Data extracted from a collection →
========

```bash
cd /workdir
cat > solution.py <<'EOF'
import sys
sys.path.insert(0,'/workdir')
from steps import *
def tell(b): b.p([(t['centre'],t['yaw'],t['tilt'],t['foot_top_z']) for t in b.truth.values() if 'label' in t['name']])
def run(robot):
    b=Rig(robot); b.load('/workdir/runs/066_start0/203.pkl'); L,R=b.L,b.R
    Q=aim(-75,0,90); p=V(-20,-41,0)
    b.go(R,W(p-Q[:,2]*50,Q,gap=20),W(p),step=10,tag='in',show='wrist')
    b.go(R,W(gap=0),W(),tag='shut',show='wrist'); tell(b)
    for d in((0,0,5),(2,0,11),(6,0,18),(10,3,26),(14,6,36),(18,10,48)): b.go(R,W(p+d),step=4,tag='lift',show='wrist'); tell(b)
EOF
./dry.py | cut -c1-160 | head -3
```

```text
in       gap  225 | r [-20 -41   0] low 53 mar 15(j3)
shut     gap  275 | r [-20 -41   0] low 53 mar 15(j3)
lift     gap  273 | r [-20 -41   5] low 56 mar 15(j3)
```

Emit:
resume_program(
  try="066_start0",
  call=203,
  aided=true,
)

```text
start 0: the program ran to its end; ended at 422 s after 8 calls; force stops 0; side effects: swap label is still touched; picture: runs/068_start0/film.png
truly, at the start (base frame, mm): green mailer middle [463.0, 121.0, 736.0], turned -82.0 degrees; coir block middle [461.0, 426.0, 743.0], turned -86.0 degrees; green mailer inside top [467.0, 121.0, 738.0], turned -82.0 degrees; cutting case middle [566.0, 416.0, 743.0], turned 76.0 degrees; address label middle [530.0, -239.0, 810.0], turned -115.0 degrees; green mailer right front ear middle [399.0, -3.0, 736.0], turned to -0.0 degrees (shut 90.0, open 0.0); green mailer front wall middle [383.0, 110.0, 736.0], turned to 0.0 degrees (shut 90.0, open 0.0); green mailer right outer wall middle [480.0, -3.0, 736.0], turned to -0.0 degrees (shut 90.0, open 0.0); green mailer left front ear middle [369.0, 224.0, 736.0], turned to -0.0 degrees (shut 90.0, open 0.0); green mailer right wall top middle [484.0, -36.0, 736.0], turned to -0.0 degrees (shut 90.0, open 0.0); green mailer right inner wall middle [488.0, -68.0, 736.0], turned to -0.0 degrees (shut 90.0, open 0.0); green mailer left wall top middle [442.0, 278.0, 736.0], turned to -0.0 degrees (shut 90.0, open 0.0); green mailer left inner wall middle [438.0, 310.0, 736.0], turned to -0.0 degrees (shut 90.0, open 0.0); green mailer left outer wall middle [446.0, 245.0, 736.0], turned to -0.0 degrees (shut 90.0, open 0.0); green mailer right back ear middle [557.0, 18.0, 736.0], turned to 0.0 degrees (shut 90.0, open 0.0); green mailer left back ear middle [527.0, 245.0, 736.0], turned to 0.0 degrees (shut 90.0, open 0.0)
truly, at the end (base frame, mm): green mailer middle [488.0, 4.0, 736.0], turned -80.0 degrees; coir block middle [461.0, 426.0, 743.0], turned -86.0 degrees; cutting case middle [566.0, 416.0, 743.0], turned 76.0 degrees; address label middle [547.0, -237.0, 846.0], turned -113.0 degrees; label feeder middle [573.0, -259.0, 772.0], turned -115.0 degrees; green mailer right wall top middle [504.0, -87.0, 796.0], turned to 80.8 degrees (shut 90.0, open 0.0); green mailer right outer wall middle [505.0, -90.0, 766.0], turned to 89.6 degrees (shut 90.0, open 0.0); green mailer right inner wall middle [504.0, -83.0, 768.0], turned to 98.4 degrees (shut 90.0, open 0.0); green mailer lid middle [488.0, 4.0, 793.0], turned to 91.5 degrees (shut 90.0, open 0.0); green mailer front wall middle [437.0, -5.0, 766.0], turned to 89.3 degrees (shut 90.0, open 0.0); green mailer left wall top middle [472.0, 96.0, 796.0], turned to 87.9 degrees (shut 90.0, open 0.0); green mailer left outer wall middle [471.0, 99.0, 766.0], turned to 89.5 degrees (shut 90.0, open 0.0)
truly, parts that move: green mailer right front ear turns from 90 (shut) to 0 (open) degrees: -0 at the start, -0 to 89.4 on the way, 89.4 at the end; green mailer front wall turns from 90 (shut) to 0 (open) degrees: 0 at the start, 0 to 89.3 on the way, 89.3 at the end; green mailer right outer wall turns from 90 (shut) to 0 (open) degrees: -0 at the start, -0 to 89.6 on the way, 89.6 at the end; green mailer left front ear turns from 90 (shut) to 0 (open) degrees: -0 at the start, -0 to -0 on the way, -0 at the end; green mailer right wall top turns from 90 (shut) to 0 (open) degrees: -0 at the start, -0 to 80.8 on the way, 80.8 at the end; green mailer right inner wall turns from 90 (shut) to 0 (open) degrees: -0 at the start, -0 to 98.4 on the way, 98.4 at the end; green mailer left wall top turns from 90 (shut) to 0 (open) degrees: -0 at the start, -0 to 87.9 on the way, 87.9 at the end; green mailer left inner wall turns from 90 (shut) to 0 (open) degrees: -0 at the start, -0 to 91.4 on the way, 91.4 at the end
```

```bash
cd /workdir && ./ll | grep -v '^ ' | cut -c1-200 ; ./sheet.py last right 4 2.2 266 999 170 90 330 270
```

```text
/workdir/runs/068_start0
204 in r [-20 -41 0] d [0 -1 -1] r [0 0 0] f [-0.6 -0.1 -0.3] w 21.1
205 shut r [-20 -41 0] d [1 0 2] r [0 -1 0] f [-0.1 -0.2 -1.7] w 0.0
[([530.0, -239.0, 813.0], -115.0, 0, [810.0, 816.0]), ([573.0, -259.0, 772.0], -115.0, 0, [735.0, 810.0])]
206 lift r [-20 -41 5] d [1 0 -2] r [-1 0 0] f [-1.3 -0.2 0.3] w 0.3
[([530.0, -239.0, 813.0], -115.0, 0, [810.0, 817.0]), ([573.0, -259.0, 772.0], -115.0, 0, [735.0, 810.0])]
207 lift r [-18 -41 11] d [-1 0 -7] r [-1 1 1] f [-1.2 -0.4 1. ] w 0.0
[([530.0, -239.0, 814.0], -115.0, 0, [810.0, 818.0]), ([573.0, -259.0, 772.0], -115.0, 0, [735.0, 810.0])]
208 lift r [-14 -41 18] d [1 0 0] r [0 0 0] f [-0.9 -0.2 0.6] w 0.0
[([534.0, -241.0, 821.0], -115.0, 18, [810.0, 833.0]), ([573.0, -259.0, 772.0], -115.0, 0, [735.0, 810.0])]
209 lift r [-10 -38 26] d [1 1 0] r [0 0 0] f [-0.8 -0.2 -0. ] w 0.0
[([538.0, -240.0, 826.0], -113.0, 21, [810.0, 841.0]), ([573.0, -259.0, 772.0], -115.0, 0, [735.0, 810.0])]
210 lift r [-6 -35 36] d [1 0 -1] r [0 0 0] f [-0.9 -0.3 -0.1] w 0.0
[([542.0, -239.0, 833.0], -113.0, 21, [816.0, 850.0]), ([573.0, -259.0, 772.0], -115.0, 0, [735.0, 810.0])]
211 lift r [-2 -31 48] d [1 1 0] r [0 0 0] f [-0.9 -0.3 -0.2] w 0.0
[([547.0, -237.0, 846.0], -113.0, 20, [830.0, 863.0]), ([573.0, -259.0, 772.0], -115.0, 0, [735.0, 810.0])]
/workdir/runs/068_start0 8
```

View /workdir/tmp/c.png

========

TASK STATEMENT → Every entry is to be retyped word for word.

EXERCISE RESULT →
```bash
cd /workdir
cat > solution.py <<'EOF'
import sys
sys.path.insert(0,'/workdir')
from steps import *
def tell(b): b.p([(t['centre'],t['yaw'],t['tilt'],t['foot_top_z']) for t in b.truth.values() if 'label' in t['name']])
def run(robot):
    b=Rig(robot); b.load('/workdir/runs/066_start0/203.pkl'); L,R=b.L,b.R
    Q=aim(-75,0,90); p=V(-20,-41,0)
    b.go(R,W(p-Q[:,2]*50,Q,gap=20),W(p),step=10,tag='in',show='wrist')
    b.go(R,W(gap=0),W(),tag='shut',show='wrist'); tell(b)
    for d in((0,0,5),(2,0,11),(6,0,18),(10,3,26),(14,6,36),(18,10,48)): b.go(R,W(p+d),step=4,tag='lift',show='wrist'); tell(b)
EOF
./dry.py | cut -c1-160 | head -3
```

```text
in       gap  225 | r [-20 -41   0] low 53 mar 15(j3)
shut     gap  275 | r [-20 -41   0] low 53 mar 15(j3)
lift     gap  273 | r [-20 -41   5] low 56 mar 15(j3)
```

Emit:
resume_program(
  try="066_start0",
  call=203,
  aided=true,
)

```text
start 0: the program ran to its end; ended at 422 s after 8 calls; force stops 0; side effects: swap label is still touched; picture: runs/068_start0/film.png
truly, at the start (base frame, mm): green mailer middle [463.0, 121.0, 736.0], turned -82.0 degrees; coir block middle [461.0, 426.0, 743.0], turned -86.0 degrees; green mailer inside top [467.0, 121.0, 738.0], turned -82.0 degrees; cutting case middle [566.0, 416.0, 743.0], turned 76.0 degrees; address label middle [530.0, -239.0, 810.0], turned -115.0 degrees; green mailer right front ear middle [399.0, -3.0, 736.0], turned to -0.0 degrees (shut 90.0, open 0.0); green mailer front wall middle [383.0, 110.0, 736.0], turned to 0.0 degrees (shut 90.0, open 0.0); green mailer right outer wall middle [480.0, -3.0, 736.0], turned to -0.0 degrees (shut 90.0, open 0.0); green mailer left front ear middle [369.0, 224.0, 736.0], turned to -0.0 degrees (shut 90.0, open 0.0); green mailer right wall top middle [484.0, -36.0, 736.0], turned to -0.0 degrees (shut 90.0, open 0.0); green mailer right inner wall middle [488.0, -68.0, 736.0], turned to -0.0 degrees (shut 90.0, open 0.0); green mailer left wall top middle [442.0, 278.0, 736.0], turned to -0.0 degrees (shut 90.0, open 0.0); green mailer left inner wall middle [438.0, 310.0, 736.0], turned to -0.0 degrees (shut 90.0, open 0.0); green mailer left outer wall middle [446.0, 245.0, 736.0], turned to -0.0 degrees (shut 90.0, open 0.0); green mailer right back ear middle [557.0, 18.0, 736.0], turned to 0.0 degrees (shut 90.0, open 0.0); green mailer left back ear middle [527.0, 245.0, 736.0], turned to 0.0 degrees (shut 90.0, open 0.0)
truly, at the end (base frame, mm): green mailer middle [488.0, 4.0, 736.0], turned -80.0 degrees; coir block middle [461.0, 426.0, 743.0], turned -86.0 degrees; cutting case middle [566.0, 416.0, 743.0], turned 76.0 degrees; address label middle [547.0, -237.0, 846.0], turned -113.0 degrees; label feeder middle [573.0, -259.0, 772.0], turned -115.0 degrees; green mailer right wall top middle [504.0, -87.0, 796.0], turned to 80.8 degrees (shut 90.0, open 0.0); green mailer right outer wall middle [505.0, -90.0, 766.0], turned to 89.6 degrees (shut 90.0, open 0.0); green mailer right inner wall middle [504.0, -83.0, 768.0], turned to 98.4 degrees (shut 90.0, open 0.0); green mailer lid middle [488.0, 4.0, 793.0], turned to 91.5 degrees (shut 90.0, open 0.0); green mailer front wall middle [437.0, -5.0, 766.0], turned to 89.3 degrees (shut 90.0, open 0.0); green mailer left wall top middle [472.0, 96.0, 796.0], turned to 87.9 degrees (shut 90.0, open 0.0); green mailer left outer wall middle [471.0, 99.0, 766.0], turned to 89.5 degrees (shut 90.0, open 0.0)
truly, parts that move: green mailer right front ear turns from 90 (shut) to 0 (open) degrees: -0 at the start, -0 to 89.4 on the way, 89.4 at the end; green mailer front wall turns from 90 (shut) to 0 (open) degrees: 0 at the start, 0 to 89.3 on the way, 89.3 at the end; green mailer right outer wall turns from 90 (shut) to 0 (open) degrees: -0 at the start, -0 to 89.6 on the way, 89.6 at the end; green mailer left front ear turns from 90 (shut) to 0 (open) degrees: -0 at the start, -0 to -0 on the way, -0 at the end; green mailer right wall top turns from 90 (shut) to 0 (open) degrees: -0 at the start, -0 to 80.8 on the way, 80.8 at the end; green mailer right inner wall turns from 90 (shut) to 0 (open) degrees: -0 at the start, -0 to 98.4 on the way, 98.4 at the end; green mailer left wall top turns from 90 (shut) to 0 (open) degrees: -0 at the start, -0 to 87.9 on the way, 87.9 at the end; green mailer left inner wall turns from 90 (shut) to 0 (open) degrees: -0 at the start, -0 to 91.4 on the way, 91.4 at the end
```

```bash
cd /workdir && ./ll | grep -v '^ ' | cut -c1-200 ; ./sheet.py last right 4 2.2 266 999 170 90 330 270
```

```text
/workdir/runs/068_start0
204 in r [-20 -41 0] d [0 -1 -1] r [0 0 0] f [-0.6 -0.1 -0.3] w 21.1
205 shut r [-20 -41 0] d [1 0 2] r [0 -1 0] f [-0.1 -0.2 -1.7] w 0.0
[([530.0, -239.0, 813.0], -115.0, 0, [810.0, 816.0]), ([573.0, -259.0, 772.0], -115.0, 0, [735.0, 810.0])]
206 lift r [-20 -41 5] d [1 0 -2] r [-1 0 0] f [-1.3 -0.2 0.3] w 0.3
[([530.0, -239.0, 813.0], -115.0, 0, [810.0, 817.0]), ([573.0, -259.0, 772.0], -115.0, 0, [735.0, 810.0])]
207 lift r [-18 -41 11] d [-1 0 -7] r [-1 1 1] f [-1.2 -0.4 1. ] w 0.0
[([530.0, -239.0, 814.0], -115.0, 0, [810.0, 818.0]), ([573.0, -259.0, 772.0], -115.0, 0, [735.0, 810.0])]
208 lift r [-14 -41 18] d [1 0 0] r [0 0 0] f [-0.9 -0.2 0.6] w 0.0
[([534.0, -241.0, 821.0], -115.0, 18, [810.0, 833.0]), ([573.0, -259.0, 772.0], -115.0, 0, [735.0, 810.0])]
209 lift r [-10 -38 26] d [1 1 0] r [0 0 0] f [-0.8 -0.2 -0. ] w 0.0
[([538.0, -240.0, 826.0], -113.0, 21, [810.0, 841.0]), ([573.0, -259.0, 772.0], -115.0, 0, [735.0, 810.0])]
210 lift r [-6 -35 36] d [1 0 -1] r [0 0 0] f [-0.9 -0.3 -0.1] w 0.0
[([542.0, -239.0, 833.0], -113.0, 21, [816.0, 850.0]), ([573.0, -259.0, 772.0], -115.0, 0, [735.0, 810.0])]
211 lift r [-2 -31 48] d [1 1 0] r [0 0 0] f [-0.9 -0.3 -0.2] w 0.0
[([547.0, -237.0, 846.0], -113.0, 20, [830.0, 863.0]), ([573.0, -259.0, 772.0], -115.0, 0, [735.0, 810.0])]
/workdir/runs/068_start0 8
```

View /workdir/tmp/c.png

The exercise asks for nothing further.